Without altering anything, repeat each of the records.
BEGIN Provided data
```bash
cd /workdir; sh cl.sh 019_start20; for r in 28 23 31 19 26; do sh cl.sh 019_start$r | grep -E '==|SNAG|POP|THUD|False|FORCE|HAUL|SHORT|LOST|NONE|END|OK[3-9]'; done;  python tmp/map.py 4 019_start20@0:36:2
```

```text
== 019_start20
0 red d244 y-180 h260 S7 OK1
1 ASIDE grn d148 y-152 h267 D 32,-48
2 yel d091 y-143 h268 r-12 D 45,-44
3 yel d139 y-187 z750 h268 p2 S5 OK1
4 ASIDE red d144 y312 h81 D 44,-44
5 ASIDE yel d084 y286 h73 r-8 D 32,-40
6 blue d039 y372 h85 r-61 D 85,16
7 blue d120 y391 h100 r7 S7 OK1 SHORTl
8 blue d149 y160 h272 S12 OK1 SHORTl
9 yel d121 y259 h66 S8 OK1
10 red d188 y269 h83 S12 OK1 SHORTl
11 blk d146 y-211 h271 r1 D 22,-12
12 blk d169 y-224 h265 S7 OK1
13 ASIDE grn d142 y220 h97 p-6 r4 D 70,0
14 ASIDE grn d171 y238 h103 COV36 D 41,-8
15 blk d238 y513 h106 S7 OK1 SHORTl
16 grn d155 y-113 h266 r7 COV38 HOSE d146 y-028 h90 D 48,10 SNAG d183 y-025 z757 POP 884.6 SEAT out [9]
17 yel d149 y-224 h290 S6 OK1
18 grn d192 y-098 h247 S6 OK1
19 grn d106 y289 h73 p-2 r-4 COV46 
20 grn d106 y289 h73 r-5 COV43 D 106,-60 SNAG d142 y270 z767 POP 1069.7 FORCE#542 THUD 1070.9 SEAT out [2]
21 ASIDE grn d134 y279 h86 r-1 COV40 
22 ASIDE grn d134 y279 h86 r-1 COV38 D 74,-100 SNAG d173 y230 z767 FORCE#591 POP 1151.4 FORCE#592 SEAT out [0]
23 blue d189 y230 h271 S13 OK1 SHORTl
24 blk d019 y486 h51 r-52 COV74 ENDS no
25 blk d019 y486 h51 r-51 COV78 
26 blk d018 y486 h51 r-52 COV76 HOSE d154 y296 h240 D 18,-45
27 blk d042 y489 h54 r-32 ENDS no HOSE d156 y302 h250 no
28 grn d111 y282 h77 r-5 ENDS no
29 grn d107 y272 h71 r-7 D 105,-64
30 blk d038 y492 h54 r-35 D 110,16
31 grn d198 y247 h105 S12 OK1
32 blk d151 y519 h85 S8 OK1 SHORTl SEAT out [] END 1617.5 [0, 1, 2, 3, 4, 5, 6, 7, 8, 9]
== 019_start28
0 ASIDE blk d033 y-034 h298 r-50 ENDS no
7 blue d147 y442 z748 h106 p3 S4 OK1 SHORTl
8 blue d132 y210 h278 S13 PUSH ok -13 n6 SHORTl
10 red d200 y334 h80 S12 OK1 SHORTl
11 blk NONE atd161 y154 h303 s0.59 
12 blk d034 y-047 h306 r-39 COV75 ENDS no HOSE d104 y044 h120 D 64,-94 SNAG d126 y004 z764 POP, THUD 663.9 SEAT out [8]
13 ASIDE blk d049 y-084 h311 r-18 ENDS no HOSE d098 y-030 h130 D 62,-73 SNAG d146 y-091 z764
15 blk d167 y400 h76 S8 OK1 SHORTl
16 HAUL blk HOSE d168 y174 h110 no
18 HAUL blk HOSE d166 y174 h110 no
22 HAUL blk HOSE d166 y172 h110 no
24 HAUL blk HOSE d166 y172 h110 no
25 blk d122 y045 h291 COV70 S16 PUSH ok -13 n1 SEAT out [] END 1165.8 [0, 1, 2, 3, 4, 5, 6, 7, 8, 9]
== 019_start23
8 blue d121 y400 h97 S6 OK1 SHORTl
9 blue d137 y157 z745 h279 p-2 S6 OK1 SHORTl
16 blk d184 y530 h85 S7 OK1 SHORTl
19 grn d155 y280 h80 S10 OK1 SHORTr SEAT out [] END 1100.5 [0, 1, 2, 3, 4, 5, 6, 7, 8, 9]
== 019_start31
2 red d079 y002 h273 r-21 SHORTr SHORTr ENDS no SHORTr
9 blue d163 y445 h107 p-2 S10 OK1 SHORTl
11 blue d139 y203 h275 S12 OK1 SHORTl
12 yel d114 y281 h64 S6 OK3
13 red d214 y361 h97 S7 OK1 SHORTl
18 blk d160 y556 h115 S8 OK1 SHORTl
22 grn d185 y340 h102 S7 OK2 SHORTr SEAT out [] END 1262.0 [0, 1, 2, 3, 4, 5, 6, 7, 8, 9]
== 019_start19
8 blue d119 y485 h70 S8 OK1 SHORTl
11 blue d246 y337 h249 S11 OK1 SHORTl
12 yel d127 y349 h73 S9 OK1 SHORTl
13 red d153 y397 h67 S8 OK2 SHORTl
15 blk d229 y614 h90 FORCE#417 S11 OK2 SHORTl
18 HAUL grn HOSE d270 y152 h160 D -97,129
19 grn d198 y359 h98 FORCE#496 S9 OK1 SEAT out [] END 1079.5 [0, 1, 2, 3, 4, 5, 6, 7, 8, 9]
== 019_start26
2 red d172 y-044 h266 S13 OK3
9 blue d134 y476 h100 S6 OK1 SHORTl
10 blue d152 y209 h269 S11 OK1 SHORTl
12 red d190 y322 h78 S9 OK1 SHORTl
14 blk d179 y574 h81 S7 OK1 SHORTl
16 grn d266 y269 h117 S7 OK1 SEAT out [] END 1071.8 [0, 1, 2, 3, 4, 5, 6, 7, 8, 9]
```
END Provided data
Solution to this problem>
```bash
cd /workdir; sh cl.sh 019_start20; for r in 28 23 31 19 26; do sh cl.sh 019_start$r | grep -E '==|SNAG|POP|THUD|False|FORCE|HAUL|SHORT|LOST|NONE|END|OK[3-9]'; done;  python tmp/map.py 4 019_start20@0:36:2
```

```text
== 019_start20
0 red d244 y-180 h260 S7 OK1
1 ASIDE grn d148 y-152 h267 D 32,-48
2 yel d091 y-143 h268 r-12 D 45,-44
3 yel d139 y-187 z750 h268 p2 S5 OK1
4 ASIDE red d144 y312 h81 D 44,-44
5 ASIDE yel d084 y286 h73 r-8 D 32,-40
6 blue d039 y372 h85 r-61 D 85,16
7 blue d120 y391 h100 r7 S7 OK1 SHORTl
8 blue d149 y160 h272 S12 OK1 SHORTl
9 yel d121 y259 h66 S8 OK1
10 red d188 y269 h83 S12 OK1 SHORTl
11 blk d146 y-211 h271 r1 D 22,-12
12 blk d169 y-224 h265 S7 OK1
13 ASIDE grn d142 y220 h97 p-6 r4 D 70,0
14 ASIDE grn d171 y238 h103 COV36 D 41,-8
15 blk d238 y513 h106 S7 OK1 SHORTl
16 grn d155 y-113 h266 r7 COV38 HOSE d146 y-028 h90 D 48,10 SNAG d183 y-025 z757 POP 884.6 SEAT out [9]
17 yel d149 y-224 h290 S6 OK1
18 grn d192 y-098 h247 S6 OK1
19 grn d106 y289 h73 p-2 r-4 COV46 
20 grn d106 y289 h73 r-5 COV43 D 106,-60 SNAG d142 y270 z767 POP 1069.7 FORCE#542 THUD 1070.9 SEAT out [2]
21 ASIDE grn d134 y279 h86 r-1 COV40 
22 ASIDE grn d134 y279 h86 r-1 COV38 D 74,-100 SNAG d173 y230 z767 FORCE#591 POP 1151.4 FORCE#592 SEAT out [0]
23 blue d189 y230 h271 S13 OK1 SHORTl
24 blk d019 y486 h51 r-52 COV74 ENDS no
25 blk d019 y486 h51 r-51 COV78 
26 blk d018 y486 h51 r-52 COV76 HOSE d154 y296 h240 D 18,-45
27 blk d042 y489 h54 r-32 ENDS no HOSE d156 y302 h250 no
28 grn d111 y282 h77 r-5 ENDS no
29 grn d107 y272 h71 r-7 D 105,-64
30 blk d038 y492 h54 r-35 D 110,16
31 grn d198 y247 h105 S12 OK1
32 blk d151 y519 h85 S8 OK1 SHORTl SEAT out [] END 1617.5 [0, 1, 2, 3, 4, 5, 6, 7, 8, 9]
== 019_start28
0 ASIDE blk d033 y-034 h298 r-50 ENDS no
7 blue d147 y442 z748 h106 p3 S4 OK1 SHORTl
8 blue d132 y210 h278 S13 PUSH ok -13 n6 SHORTl
10 red d200 y334 h80 S12 OK1 SHORTl
11 blk NONE atd161 y154 h303 s0.59 
12 blk d034 y-047 h306 r-39 COV75 ENDS no HOSE d104 y044 h120 D 64,-94 SNAG d126 y004 z764 POP, THUD 663.9 SEAT out [8]
13 ASIDE blk d049 y-084 h311 r-18 ENDS no HOSE d098 y-030 h130 D 62,-73 SNAG d146 y-091 z764
15 blk d167 y400 h76 S8 OK1 SHORTl
16 HAUL blk HOSE d168 y174 h110 no
18 HAUL blk HOSE d166 y174 h110 no
22 HAUL blk HOSE d166 y172 h110 no
24 HAUL blk HOSE d166 y172 h110 no
25 blk d122 y045 h291 COV70 S16 PUSH ok -13 n1 SEAT out [] END 1165.8 [0, 1, 2, 3, 4, 5, 6, 7, 8, 9]
== 019_start23
8 blue d121 y400 h97 S6 OK1 SHORTl
9 blue d137 y157 z745 h279 p-2 S6 OK1 SHORTl
16 blk d184 y530 h85 S7 OK1 SHORTl
19 grn d155 y280 h80 S10 OK1 SHORTr SEAT out [] END 1100.5 [0, 1, 2, 3, 4, 5, 6, 7, 8, 9]
== 019_start31
2 red d079 y002 h273 r-21 SHORTr SHORTr ENDS no SHORTr
9 blue d163 y445 h107 p-2 S10 OK1 SHORTl
11 blue d139 y203 h275 S12 OK1 SHORTl
12 yel d114 y281 h64 S6 OK3
13 red d214 y361 h97 S7 OK1 SHORTl
18 blk d160 y556 h115 S8 OK1 SHORTl
22 grn d185 y340 h102 S7 OK2 SHORTr SEAT out [] END 1262.0 [0, 1, 2, 3, 4, 5, 6, 7, 8, 9]
== 019_start19
8 blue d119 y485 h70 S8 OK1 SHORTl
11 blue d246 y337 h249 S11 OK1 SHORTl
12 yel d127 y349 h73 S9 OK1 SHORTl
13 red d153 y397 h67 S8 OK2 SHORTl
15 blk d229 y614 h90 FORCE#417 S11 OK2 SHORTl
18 HAUL grn HOSE d270 y152 h160 D -97,129
19 grn d198 y359 h98 FORCE#496 S9 OK1 SEAT out [] END 1079.5 [0, 1, 2, 3, 4, 5, 6, 7, 8, 9]
== 019_start26
2 red d172 y-044 h266 S13 OK3
9 blue d134 y476 h100 S6 OK1 SHORTl
10 blue d152 y209 h269 S11 OK1 SHORTl
12 red d190 y322 h78 S9 OK1 SHORTl
14 blk d179 y574 h81 S7 OK1 SHORTl
16 grn d266 y269 h117 S7 OK1 SEAT out [] END 1071.8 [0, 1, 2, 3, 4, 5, 6, 7, 8, 9]
```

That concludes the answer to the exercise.